Biblia

¿Será usted un creyente mañana por la mañana?

¿Será usted un creyente mañana por la mañana?

Cristiano, ¿cómo sabes que seguirás siendo creyente cuando te despiertes por la mañana? ¿Y cada mañana hasta que te encuentres con Jesús?

La respuesta bíblica es: Dios se encargará de ello.

¿Estás de acuerdo con eso? ¿Te inquieta esto admitir que depende decisivamente de Dios? Espero que sea vuestra alegría y canto. Realmente tiene enormes implicaciones creer esto. Deje que la palabra de Dios le dé forma a su mente.

Debemos aguantar

Por sí misma, debe no es una palabra del evangelio. Por sí mismo, se siente amenazante y agobiante. Pero no está solo en la Biblia. “Debemos” ocurre junto con “él hará” y “nosotros lo haremos”. “Debemos” se convierte en “haremos” porque “Dios lo hará”.

“Si hemos sido justificados por la fe, seremos glorificados. Es tan bueno como hecho.

El que persevere hasta el fin, ése será salvo. (Marcos 13:13)

Si perseveramos, también reinaremos con él; si le negamos, él también nos negará. (2 Timoteo 2:12)

Os hago saber, hermanos, el evangelio. . . por la cual sois salvos, si retenéis la palabra. . . a menos que creyeras en vano. (1 Corintios 15:1–2)

Dios te guardará

Perseverar en la fe no es debido a nuestra primera profesión de fe la forma en que la salud se debe a una única vacunación. La fe perdurable sucede porque el gran médico hace su trabajo sustentador todos los días.
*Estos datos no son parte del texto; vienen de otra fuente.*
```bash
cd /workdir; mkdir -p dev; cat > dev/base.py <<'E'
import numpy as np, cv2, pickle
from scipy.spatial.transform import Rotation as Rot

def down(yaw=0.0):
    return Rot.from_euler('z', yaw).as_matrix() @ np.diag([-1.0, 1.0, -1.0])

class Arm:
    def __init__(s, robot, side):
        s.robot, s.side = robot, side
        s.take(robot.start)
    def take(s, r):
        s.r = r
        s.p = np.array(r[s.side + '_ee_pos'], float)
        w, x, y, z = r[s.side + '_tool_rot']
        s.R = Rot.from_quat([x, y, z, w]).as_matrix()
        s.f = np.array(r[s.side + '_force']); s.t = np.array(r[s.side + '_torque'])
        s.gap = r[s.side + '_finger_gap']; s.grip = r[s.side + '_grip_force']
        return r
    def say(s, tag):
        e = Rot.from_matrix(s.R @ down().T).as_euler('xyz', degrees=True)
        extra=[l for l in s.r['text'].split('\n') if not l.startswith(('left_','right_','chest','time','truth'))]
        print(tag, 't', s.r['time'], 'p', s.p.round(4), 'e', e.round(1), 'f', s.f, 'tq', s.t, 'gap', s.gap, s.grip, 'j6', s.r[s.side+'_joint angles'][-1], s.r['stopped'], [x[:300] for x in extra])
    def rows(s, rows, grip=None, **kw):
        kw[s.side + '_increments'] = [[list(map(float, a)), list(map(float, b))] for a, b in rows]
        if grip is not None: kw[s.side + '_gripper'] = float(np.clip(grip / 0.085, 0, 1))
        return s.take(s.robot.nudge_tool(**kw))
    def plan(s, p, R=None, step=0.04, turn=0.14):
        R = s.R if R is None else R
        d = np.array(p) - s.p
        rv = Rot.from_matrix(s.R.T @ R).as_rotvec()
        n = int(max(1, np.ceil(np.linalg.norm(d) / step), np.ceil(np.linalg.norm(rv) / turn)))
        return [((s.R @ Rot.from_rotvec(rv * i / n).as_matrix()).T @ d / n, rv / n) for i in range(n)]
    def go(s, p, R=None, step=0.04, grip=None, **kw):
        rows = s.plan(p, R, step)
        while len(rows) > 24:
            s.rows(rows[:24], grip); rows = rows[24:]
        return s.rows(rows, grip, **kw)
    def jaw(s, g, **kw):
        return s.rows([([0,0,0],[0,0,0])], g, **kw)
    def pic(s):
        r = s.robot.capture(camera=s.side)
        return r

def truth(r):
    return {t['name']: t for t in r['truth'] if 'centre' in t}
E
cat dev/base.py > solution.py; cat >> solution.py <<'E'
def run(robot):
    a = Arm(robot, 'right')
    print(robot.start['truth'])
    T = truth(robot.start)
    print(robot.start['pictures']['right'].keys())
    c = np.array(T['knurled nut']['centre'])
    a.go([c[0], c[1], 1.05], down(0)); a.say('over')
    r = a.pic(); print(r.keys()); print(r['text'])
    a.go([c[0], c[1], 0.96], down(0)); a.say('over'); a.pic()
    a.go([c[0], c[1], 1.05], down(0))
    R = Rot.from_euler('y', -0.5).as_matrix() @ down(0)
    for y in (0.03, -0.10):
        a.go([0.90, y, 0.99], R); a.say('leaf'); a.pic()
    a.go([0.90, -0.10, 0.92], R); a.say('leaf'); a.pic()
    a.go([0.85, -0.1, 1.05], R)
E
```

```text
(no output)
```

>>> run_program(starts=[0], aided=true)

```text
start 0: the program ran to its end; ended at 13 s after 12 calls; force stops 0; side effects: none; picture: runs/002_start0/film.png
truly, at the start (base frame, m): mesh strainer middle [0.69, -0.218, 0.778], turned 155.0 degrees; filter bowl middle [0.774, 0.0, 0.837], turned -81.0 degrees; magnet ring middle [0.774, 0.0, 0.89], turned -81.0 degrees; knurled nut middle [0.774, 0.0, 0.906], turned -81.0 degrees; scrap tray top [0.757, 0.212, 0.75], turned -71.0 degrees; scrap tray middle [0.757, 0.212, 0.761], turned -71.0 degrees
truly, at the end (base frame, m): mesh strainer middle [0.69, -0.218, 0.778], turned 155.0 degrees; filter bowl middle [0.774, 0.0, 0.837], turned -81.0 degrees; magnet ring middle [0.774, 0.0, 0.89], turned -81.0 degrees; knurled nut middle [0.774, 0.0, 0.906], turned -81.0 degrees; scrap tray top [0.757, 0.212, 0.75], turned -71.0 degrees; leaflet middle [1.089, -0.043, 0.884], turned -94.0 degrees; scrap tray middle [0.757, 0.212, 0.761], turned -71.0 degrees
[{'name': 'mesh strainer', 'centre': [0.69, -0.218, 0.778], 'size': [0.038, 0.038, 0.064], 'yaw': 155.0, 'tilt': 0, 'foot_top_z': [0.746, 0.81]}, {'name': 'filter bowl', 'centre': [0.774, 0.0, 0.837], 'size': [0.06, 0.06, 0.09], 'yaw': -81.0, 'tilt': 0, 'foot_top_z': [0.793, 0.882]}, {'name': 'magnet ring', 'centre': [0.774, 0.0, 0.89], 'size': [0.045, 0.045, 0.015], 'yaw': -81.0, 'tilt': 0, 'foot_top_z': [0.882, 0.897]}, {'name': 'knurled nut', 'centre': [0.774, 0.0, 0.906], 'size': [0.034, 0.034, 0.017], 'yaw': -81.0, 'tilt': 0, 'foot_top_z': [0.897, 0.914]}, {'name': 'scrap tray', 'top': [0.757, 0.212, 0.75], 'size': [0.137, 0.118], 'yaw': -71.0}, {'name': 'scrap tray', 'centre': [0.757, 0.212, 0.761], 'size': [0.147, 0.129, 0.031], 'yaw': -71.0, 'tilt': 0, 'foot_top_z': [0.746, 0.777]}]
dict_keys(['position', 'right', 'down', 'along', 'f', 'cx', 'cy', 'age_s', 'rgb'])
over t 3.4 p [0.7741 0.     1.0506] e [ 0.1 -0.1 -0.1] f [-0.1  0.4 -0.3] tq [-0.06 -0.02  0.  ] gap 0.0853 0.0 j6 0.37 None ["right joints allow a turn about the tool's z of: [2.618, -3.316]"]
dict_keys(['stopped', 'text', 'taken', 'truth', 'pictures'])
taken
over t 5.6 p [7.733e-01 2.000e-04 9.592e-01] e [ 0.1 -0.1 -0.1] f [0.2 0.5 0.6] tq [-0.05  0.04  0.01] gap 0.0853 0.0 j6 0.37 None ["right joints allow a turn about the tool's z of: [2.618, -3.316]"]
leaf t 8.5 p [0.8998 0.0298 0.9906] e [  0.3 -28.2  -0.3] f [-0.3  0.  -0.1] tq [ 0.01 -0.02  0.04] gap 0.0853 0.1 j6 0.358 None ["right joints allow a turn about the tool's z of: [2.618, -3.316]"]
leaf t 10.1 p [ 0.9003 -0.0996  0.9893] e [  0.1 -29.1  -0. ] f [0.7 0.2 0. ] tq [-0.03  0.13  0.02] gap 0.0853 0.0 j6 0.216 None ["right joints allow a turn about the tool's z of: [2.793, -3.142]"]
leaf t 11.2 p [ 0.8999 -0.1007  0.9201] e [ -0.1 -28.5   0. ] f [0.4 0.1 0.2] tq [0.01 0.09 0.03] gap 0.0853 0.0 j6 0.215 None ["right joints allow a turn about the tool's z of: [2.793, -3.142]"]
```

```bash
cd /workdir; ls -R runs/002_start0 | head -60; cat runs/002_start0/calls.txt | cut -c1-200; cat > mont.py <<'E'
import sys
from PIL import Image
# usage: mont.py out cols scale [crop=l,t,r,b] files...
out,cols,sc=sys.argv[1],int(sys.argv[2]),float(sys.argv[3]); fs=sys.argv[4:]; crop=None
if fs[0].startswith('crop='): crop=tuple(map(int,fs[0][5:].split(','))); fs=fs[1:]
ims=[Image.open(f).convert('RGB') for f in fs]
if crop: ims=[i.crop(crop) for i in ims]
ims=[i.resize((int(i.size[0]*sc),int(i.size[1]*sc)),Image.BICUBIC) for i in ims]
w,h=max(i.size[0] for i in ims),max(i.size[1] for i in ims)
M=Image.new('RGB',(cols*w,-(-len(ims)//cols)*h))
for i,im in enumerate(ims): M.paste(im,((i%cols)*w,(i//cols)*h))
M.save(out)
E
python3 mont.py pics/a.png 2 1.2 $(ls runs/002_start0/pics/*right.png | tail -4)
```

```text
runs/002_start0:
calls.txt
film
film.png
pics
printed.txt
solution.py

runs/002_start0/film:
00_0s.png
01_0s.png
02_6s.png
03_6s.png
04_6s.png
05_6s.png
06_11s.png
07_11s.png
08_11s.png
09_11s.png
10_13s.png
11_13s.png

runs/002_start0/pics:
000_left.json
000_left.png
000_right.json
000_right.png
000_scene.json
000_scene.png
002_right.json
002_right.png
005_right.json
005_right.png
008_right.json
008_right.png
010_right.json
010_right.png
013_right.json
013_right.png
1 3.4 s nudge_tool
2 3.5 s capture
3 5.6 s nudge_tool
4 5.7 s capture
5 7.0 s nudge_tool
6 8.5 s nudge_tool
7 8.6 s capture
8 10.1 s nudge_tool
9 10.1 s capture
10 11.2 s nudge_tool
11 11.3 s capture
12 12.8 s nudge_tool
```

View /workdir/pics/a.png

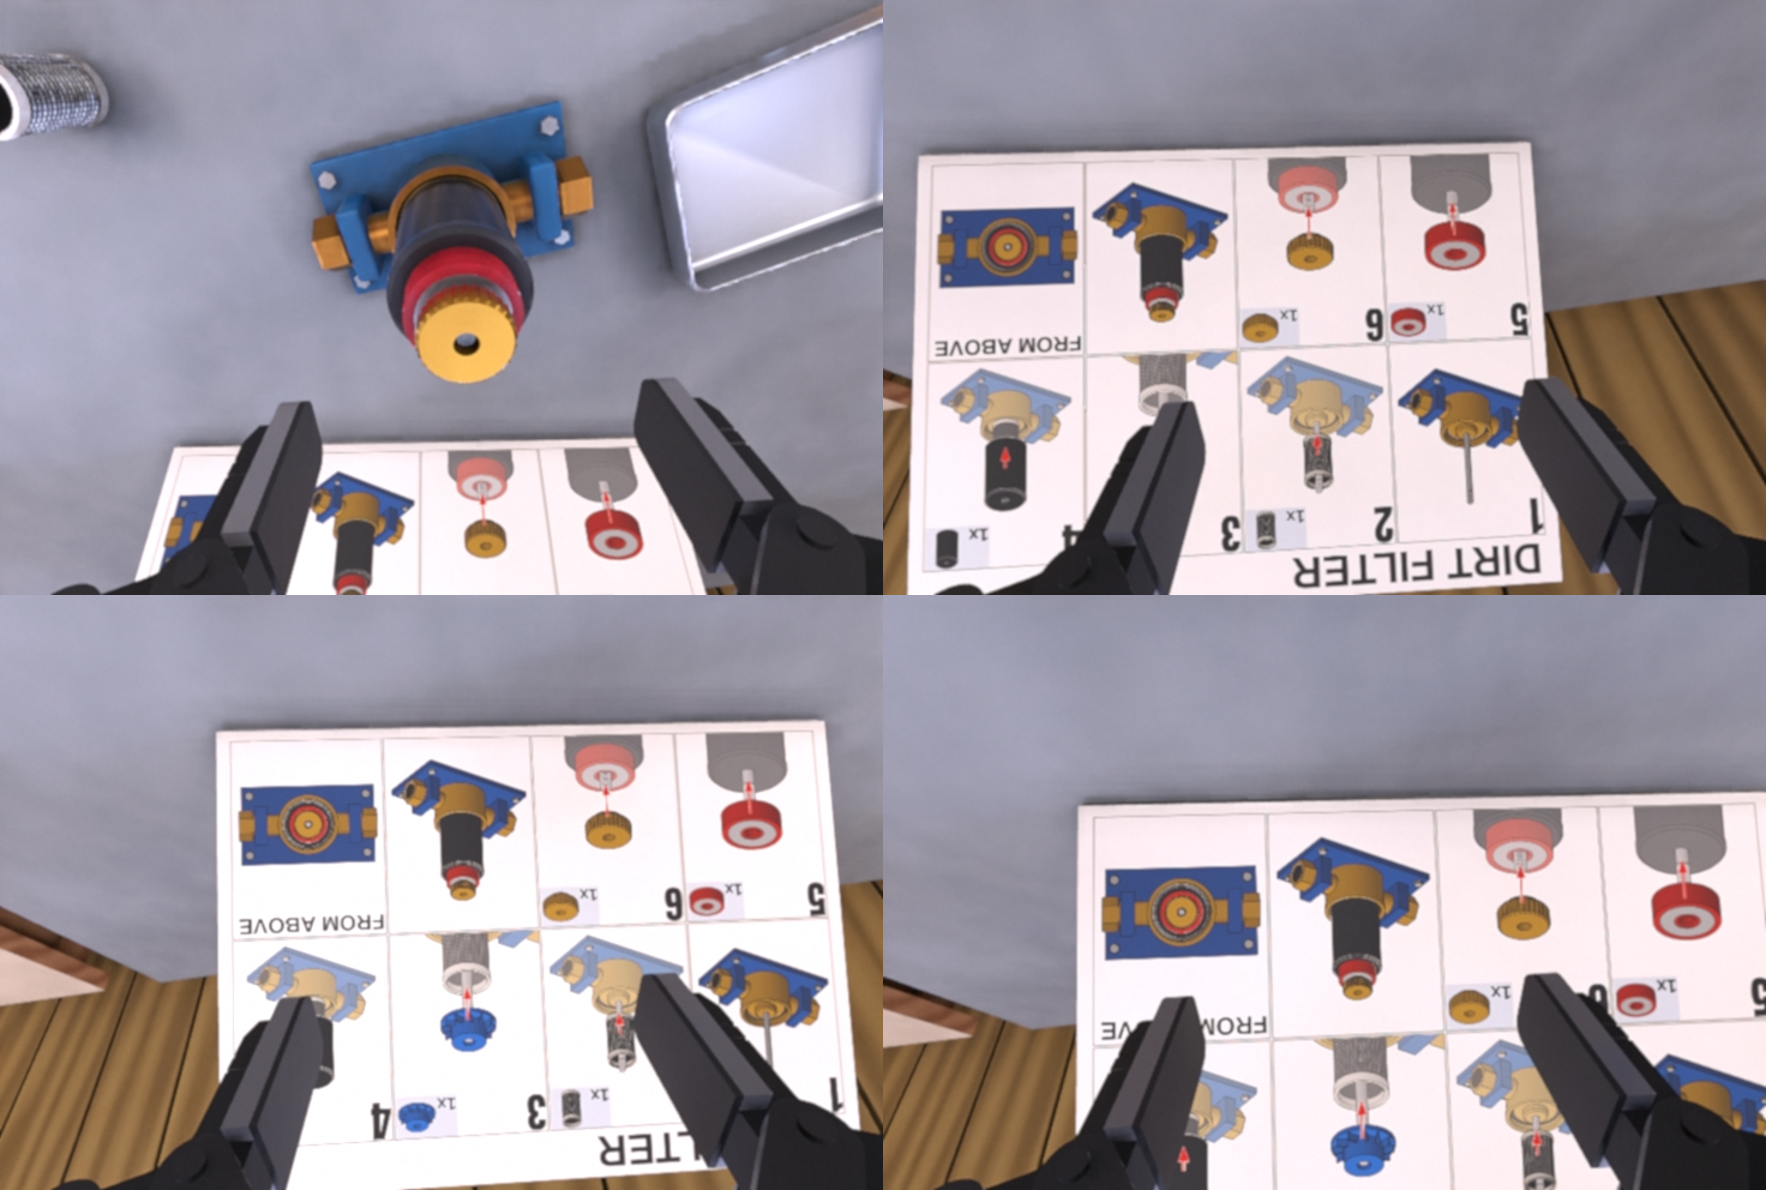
Seguimos creyendo en Cristo no por los anticuerpos que quedan de la conversión, sino porque Dios hace su obra vivificante y preservadora de la fe todos los días.

Él es poderoso para guardaros sin tropiezos y presentaros irreprensibles. ante la presencia de su gloria. (Judas 1:24)

El que comenzó en vosotros la buena obra, la perfeccionará hasta el día de Jesucristo. (Filipenses 1:6)

Pondré mi temor en sus corazones, para que no se aparten de mí. (Jeremías 32:40)

[Cristo] te sustentará hasta el final. . . . Fiel es Dios, por quien fuisteis llamados a la comunión con su Hijo. (1 Corintios 1:8–9)

El Señor . . . llévame a salvo a su reino celestial. (2 Timoteo 4:18)

Soportaremos

Porque Dios se encargará de ello, será, no sólo deberá, perdurar hasta el final. Si hemos sido justificados por la fe, seremos glorificados. Es como hecho.

A los que predestinó, a ésos también llamó, y a los que llamó, a ésos también justificó, ya los que justificó, a ésos también glorificó. (Romanos 8:30)

Cuatro respuestas a esta seguridad

1. Renunciar

Renunciamos a la carga de la autoconservación. Dejamos de forcejear y dejamos que el bombero nos saque de la casa en llamas. No podemos hacerlo. Él puede. Él lo hará. “No está en el hombre que camina el dirigir sus pasos” (Jeremías 10:23).

2. Alégrate

“Tu futuro está asegurado por tu Dios omnipotente y siempre guardián”.

¿No se hace eco en su corazón del gozo de Charles Spurgeon cuando dijo: “Oh, queridos amigos, el corazón se regocija al pensar en esos potentes deberes y voluntades, esos inamovibles pilares que la muerte y el infierno no pueden sacudir: los deberes y voluntades de un Dios que ‘habla y se hace’” (The Metropolitan Tabernacle Pulpit Sermons, Vol. IX, 364). “El que os llama es fiel; ciertamente lo hará” (1 Tesalonicenses 5:24).

3. Descanso

“Venid a mí todos los que estáis trabajados y cargados, y yo os haré descansar” (Mateo 11:28). El yugo es fácil y la carga liviana porque Dios dice: “Yo te llevaré y tú reposarás sobre mí”. “Aun en vuestra vejez yo soy él, y hasta las canas os llevaré. yo he hecho, y yo soportaré; llevaré y salvaré” (Isaías 46:4).

4. Riesgo

Si sabes que tu futuro está asegurado por tu Dios omnipotente y siempre guardián, las amenazas de la tierra y el infierno no pueden impedir que difundas su fama. La inferencia que Pablo extrajo de “a los que justificó, a éstos también glorificó” fue: “Si Dios es por nosotros, ¿quién contra nosotros?” (Romanos 8:31). Por lo tanto, correremos el riesgo de “tribulación, angustia, persecución, hambre, desnudez, peligro y espada” (Romanos 8:35). Porque nada nos puede separar del amor de Dios en Cristo (Romanos 8:39).